ゲオの「PS5レンタル」絶好調 物価高の時代に“昔のビデオレンタル屋さんスキーム”が光明に?

115

2025年04月20日 15:40  ITmedia NEWS

  • チェックする
  • つぶやく
  • 日記を書く

ITmedia NEWS

ゲオ店頭のPS5レンタルコーナー(出典:ゲオ)

 ゲオが2月28日に始めたPlayStation 5(以下、PS5)のレンタルサービスが好調だ。店舗によって機材の稼働率には多少の差があるものの、サービス開始1カ月時点で「およそ半数の店舗でほぼ100%稼働」しているという。全体でも約80%だそうだ。


【その他の画像】


 「想定以上に好評です」と話すのは、ゲオのレンタル商材全般を担当するゲオ商品1課の坂井祐介マネージャー(株式会社ゲオ、ゲオ事業本部 ゲオ商品部 ゲオ商品1課)。坂井さんの部署はレンタルCDやレンタルDVDを手がけているが、動画や音楽のサブスクサービスの普及によって事業としては下火になりつつあるのは否めない。そんな状況で企画したのが、PS5本体のレンタルだった。

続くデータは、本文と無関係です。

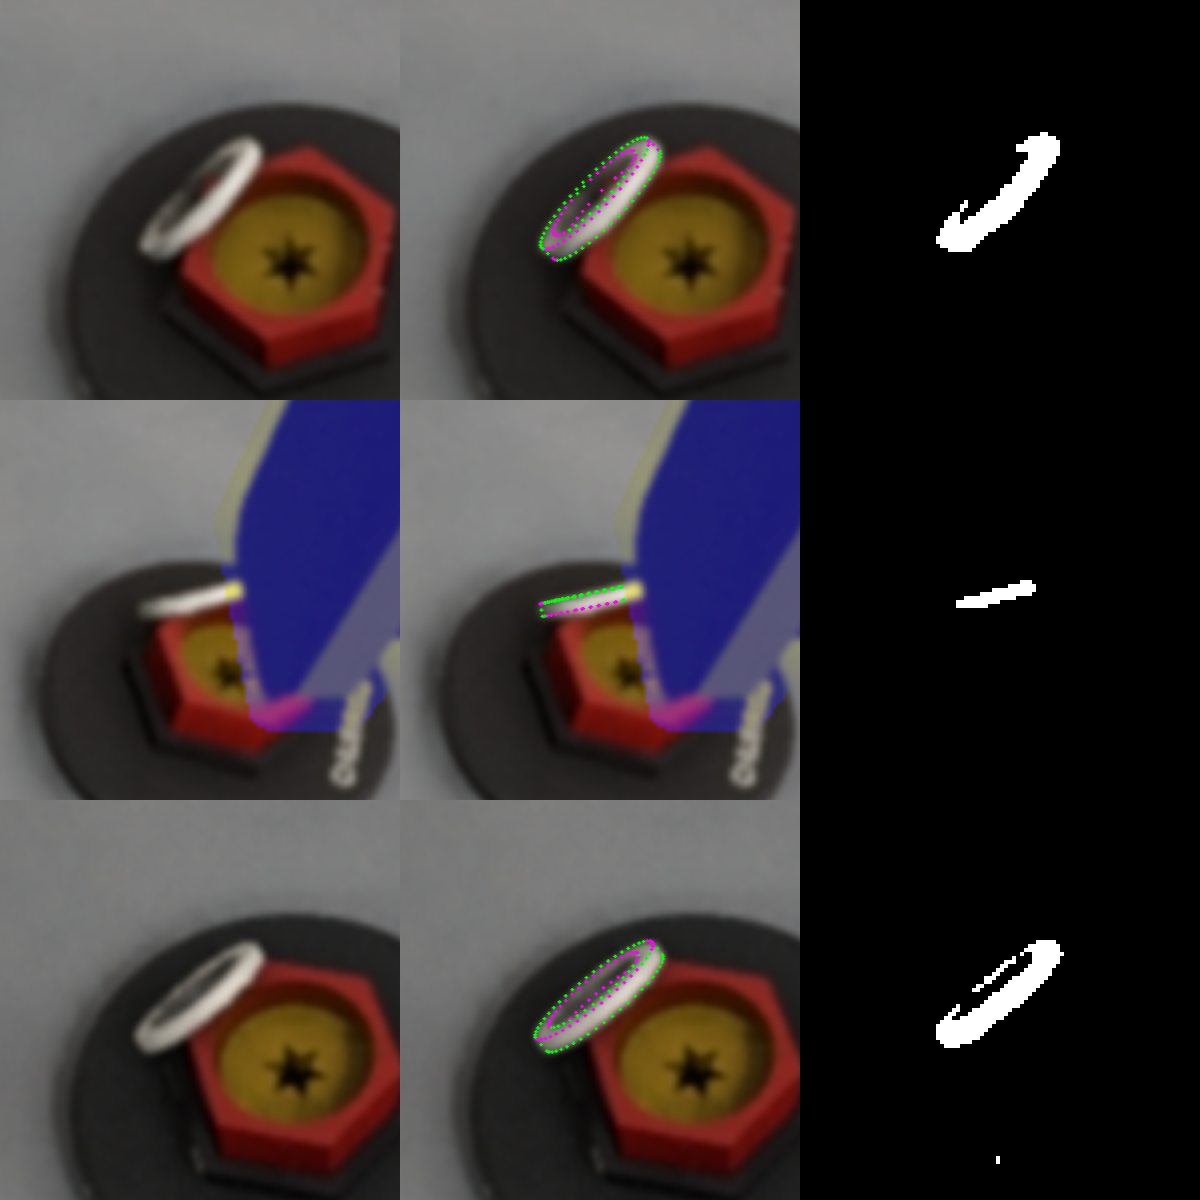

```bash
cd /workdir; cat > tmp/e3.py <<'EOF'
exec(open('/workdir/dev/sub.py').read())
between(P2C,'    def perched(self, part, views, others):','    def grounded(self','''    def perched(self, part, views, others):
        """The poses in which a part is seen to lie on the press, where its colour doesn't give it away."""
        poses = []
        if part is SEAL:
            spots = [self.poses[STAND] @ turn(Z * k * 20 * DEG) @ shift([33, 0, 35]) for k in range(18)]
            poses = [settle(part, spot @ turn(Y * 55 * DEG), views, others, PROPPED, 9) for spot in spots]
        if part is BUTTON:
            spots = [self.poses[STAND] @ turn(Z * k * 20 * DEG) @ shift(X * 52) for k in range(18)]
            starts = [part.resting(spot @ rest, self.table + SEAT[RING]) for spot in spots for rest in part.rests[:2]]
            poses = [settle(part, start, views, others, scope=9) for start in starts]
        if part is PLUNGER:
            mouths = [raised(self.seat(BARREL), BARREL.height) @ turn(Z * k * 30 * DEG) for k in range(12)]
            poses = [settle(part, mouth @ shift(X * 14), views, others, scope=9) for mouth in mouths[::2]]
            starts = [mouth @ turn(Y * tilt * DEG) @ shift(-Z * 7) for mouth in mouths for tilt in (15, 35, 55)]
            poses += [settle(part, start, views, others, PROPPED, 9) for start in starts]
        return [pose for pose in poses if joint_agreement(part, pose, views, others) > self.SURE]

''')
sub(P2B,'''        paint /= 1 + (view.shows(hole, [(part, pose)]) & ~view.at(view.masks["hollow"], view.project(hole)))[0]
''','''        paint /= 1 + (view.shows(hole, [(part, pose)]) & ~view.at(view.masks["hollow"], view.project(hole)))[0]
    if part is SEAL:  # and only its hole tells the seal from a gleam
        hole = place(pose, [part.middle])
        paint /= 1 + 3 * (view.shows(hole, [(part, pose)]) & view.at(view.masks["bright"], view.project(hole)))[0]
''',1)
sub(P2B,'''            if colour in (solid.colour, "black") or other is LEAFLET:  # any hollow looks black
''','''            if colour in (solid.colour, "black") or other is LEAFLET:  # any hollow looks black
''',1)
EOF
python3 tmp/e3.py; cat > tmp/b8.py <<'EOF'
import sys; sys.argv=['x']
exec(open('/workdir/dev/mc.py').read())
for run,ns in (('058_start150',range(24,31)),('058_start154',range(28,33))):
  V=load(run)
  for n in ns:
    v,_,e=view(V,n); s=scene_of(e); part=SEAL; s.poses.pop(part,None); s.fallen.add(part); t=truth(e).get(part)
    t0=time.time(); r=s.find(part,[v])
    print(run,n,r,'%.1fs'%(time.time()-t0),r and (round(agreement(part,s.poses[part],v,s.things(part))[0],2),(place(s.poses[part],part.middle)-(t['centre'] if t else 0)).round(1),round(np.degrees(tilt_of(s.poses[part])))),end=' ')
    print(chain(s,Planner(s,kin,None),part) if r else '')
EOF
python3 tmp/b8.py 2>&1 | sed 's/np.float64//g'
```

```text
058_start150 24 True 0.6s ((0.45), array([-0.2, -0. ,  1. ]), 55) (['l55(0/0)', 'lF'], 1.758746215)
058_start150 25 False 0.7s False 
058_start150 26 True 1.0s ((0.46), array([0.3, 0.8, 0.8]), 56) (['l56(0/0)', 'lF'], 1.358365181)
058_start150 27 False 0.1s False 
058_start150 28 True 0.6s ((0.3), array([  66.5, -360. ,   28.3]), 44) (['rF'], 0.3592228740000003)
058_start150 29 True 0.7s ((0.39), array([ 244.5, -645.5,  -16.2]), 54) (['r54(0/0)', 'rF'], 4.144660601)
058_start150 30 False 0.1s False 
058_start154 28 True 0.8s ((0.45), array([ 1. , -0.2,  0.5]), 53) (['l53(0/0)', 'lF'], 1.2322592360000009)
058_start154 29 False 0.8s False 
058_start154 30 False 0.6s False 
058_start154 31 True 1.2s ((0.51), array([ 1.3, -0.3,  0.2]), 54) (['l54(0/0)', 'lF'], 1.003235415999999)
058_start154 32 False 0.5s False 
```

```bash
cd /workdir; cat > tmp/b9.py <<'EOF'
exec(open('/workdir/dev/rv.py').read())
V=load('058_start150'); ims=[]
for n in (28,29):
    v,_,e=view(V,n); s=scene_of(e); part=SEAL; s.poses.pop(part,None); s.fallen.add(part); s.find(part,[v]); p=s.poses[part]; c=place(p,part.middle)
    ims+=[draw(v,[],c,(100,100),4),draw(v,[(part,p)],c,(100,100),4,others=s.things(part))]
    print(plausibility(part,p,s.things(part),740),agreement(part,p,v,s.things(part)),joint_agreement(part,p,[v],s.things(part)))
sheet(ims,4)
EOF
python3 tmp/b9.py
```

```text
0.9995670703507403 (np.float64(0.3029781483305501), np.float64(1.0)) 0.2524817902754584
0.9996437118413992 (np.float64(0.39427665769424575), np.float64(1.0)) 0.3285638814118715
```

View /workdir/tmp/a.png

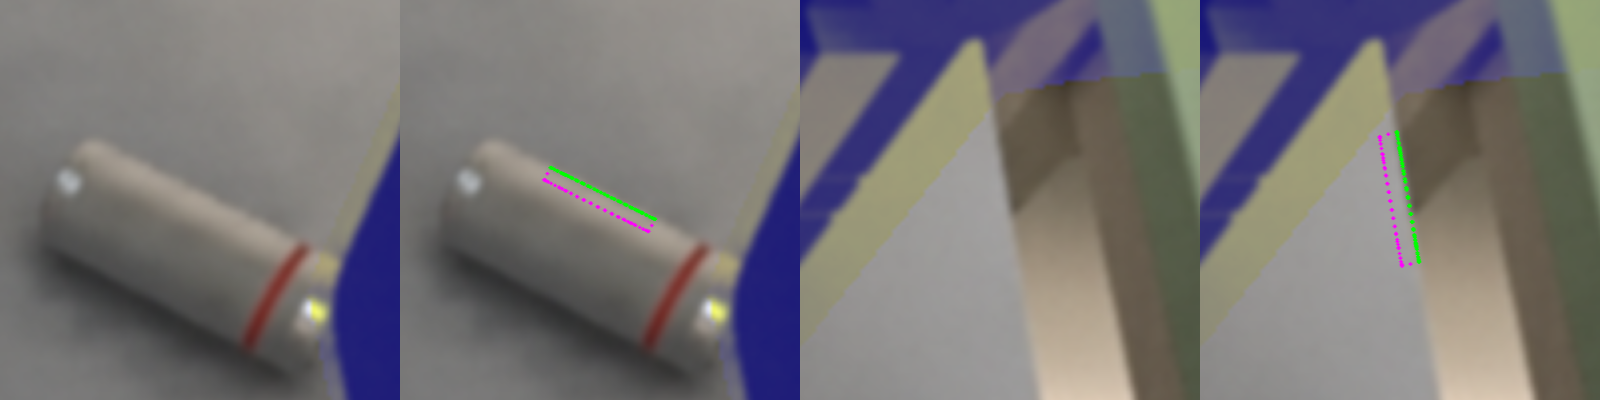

 企画を立ち上げたのは2024年の夏ごろ。PS5の供給がようやく増えてきた一方で、値上げの話が出てきたタイミングだった。当時、PS5の標準モデルは6万6980円だったが、24年9月には7万9980円に価格改定され、消費者にとっては購入の心理的なハードルがぐんと上がった時期といえる。


 「今あるレンタルの仕組みを使ってPS5の本体レンタルができないか? と検討を始めました」と坂井さん。全国には約1000店舗のゲオがあり、ゲームソフトやゲーム機本体も扱っている。そして「ゲオはPS5の買取も行っているため、メンテナンスなどのノウハウがあります。PS5レンタルを始めるにあたり、新たに人件費や教育費はかかりません。業界最安値で提供できます」。こう話すのは、坂井さんと同じ部署の塚本佑紀さんだ。


 条件はそろっていた。


●レンタルビデオ屋さんスキームとは?


 サービスを発表したのは2月27日。「7泊8日で980円」という料金を打ち出し、市場にもそれなりのインパクトをもって受け止められた。SNSでは「神サービス」といった言葉も見受けられるなどゲームユーザーは概ね好意的だった。


 「レンタルは、もともと高価なものを安価に、自宅で楽しんで頂くためのもの。PS5レンタルも、その理念の延長線上にあります」と坂井さん。ゲオの祖業であるレンタルビデオの考え方が多分に影響しているという。


 ゲオの歴史は、1986年に創業者の遠藤結城さんが愛知県豊田市にオープンした「ビデオロードショー美里店」まで遡る。80年代といえば、一般家庭にもビデオデッキが普及し始めた頃。ベータマックスとVHSが覇権を争っていた時代だ。


 もちろんインターネットなど存在しないので(前身のARPAnetが大学や研究機関をつなぎ始めていた)、動画配信のサブスクなんてない。電話は固定式で、一家に一台が基本。ビデオゲームでは任天堂の「ファミリーコンピュータ」(83年発売)が一大ブームを巻き起こし、PCでは「MS-DOS」が走り始めた頃だ(81年にVer.1.0出荷開始)。


 そんな時代だったから、映画は基本的に公開中に劇場で見るか、「〇〇ロードショー」といったテレビ番組で放送される時に録画するしか見る手段がなかった。ビデオテープやレーザーディスク(LD)、VHD(LDの競合規格)の映画ソフトも販売はされていたものの、高価過ぎてほぼマニア向けの商品だった。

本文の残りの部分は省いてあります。